In this article, you will learn about what life insurance is, the different types and how they work.

We live in a world filled with risks and uncertainties. We can’t predict what will happen the next day or even in the next few minutes. For example, the Covid-19 pandemic was an unforeseen disease outbreak that crippled a lot of daily human activities and business organizations worldwide. Insurance companies help individuals and businesses establishments cushion the effects of these unforeseen/unwanted events for an agreed amount of paid premium.

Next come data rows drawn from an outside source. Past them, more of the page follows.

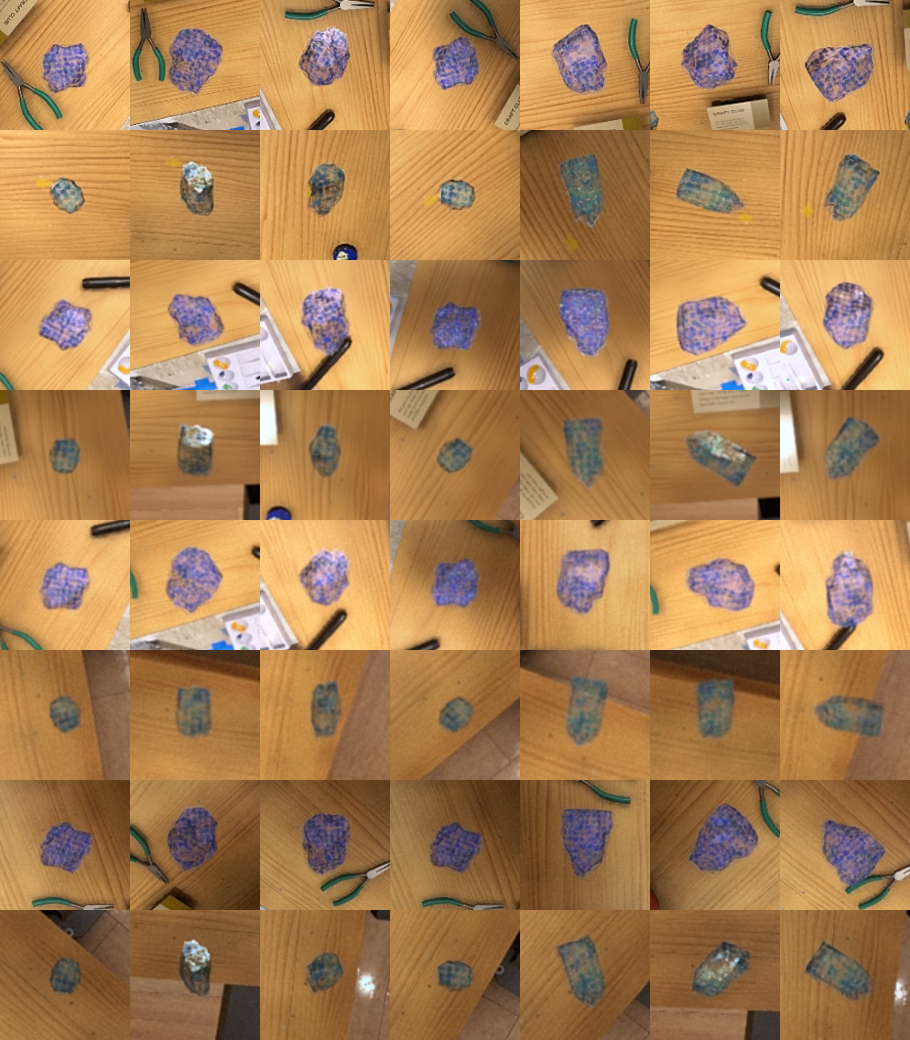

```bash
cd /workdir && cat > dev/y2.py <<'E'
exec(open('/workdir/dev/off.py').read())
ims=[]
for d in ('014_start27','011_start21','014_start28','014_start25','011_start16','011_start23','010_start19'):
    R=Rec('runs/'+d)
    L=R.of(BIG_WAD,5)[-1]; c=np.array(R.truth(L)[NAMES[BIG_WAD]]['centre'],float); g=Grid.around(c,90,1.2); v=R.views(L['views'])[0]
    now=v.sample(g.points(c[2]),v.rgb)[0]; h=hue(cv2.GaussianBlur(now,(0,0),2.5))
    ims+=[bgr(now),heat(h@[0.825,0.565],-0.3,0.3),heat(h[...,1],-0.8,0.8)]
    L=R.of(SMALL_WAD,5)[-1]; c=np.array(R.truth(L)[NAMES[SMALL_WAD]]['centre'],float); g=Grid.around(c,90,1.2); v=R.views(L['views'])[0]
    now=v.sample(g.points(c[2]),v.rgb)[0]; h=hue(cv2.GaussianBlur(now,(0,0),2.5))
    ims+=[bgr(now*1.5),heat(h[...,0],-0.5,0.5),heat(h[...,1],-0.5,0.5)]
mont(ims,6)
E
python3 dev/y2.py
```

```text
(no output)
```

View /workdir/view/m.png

In the United States, there are a host of Insurance policies that protect its citizens against the financial burden caused by unplanned events. One insurance plan that stands out from the rest is life insurance. 

We work so hard to make sure we keep our loved ones happy and comfortable, far away from the hardships of this world. We want to make sure that at the end of the day our toils are not in vain. A life insurance policy might be your only security that doesn’t happen.

Life insurance is an agreement between individuals and an insurance company to insure listed beneficiaries in the eventuality of death. Just like every other type of insurance, insurance companies collect premium payments in exchange for providing financial support for your loved ones or as the case may be, anybody you like when you are no more.

TYPES OF LIFE INSURANCE AND HOW THEY WORK

There are basically 7 types of life insurance and they all serve different purposes. Some of them last for a lifetime and the others last for a short term. Confusing right? Not to worry we will simplify everything here and make you understand them.

TERM INSURANCE (PURE LIFE INSURANCE)

This is a more familiar type of life insurance it expires over a period of time. Here is how it works: you pay a premium to an insurance company to be insured for a period of time. If you die within that time your listed beneficiaries will receive a sum of money called death benefits. 

The death benefits can be paid as a whole or spread out in monthly instalments. Sometimes it can also be paid as an annuity. 

In a scenario where the policyholder lives beyond the year, the insurance policy covers the policy expires without the beneficiary being able to make claims to the money paid.

WHOLE LIFE INSURANCE

Whole life insurance like the name implies lasts for the policyholder’s whole life, it doesn’t expire like Term Insurance as long as you keep paying your agreed premium.

The rate of your premium also never changes over time and it comes with a fixed rate cash value that can be used to acquire loans or pay for the policy.

What this means is that the premium is divided into two, one for the death benefits and the other for a saved cash value which accumulates interests. 

The downside to this kind of insurance policy is that it is expensive.

UNIVERSAL LIFE INSURANCE

Just like the whole life insurance, it comes with an unfixed cash value which can be used to pay for the low premium rate. You can decide to change the death benefits and cash value at any time you like without getting a new policy.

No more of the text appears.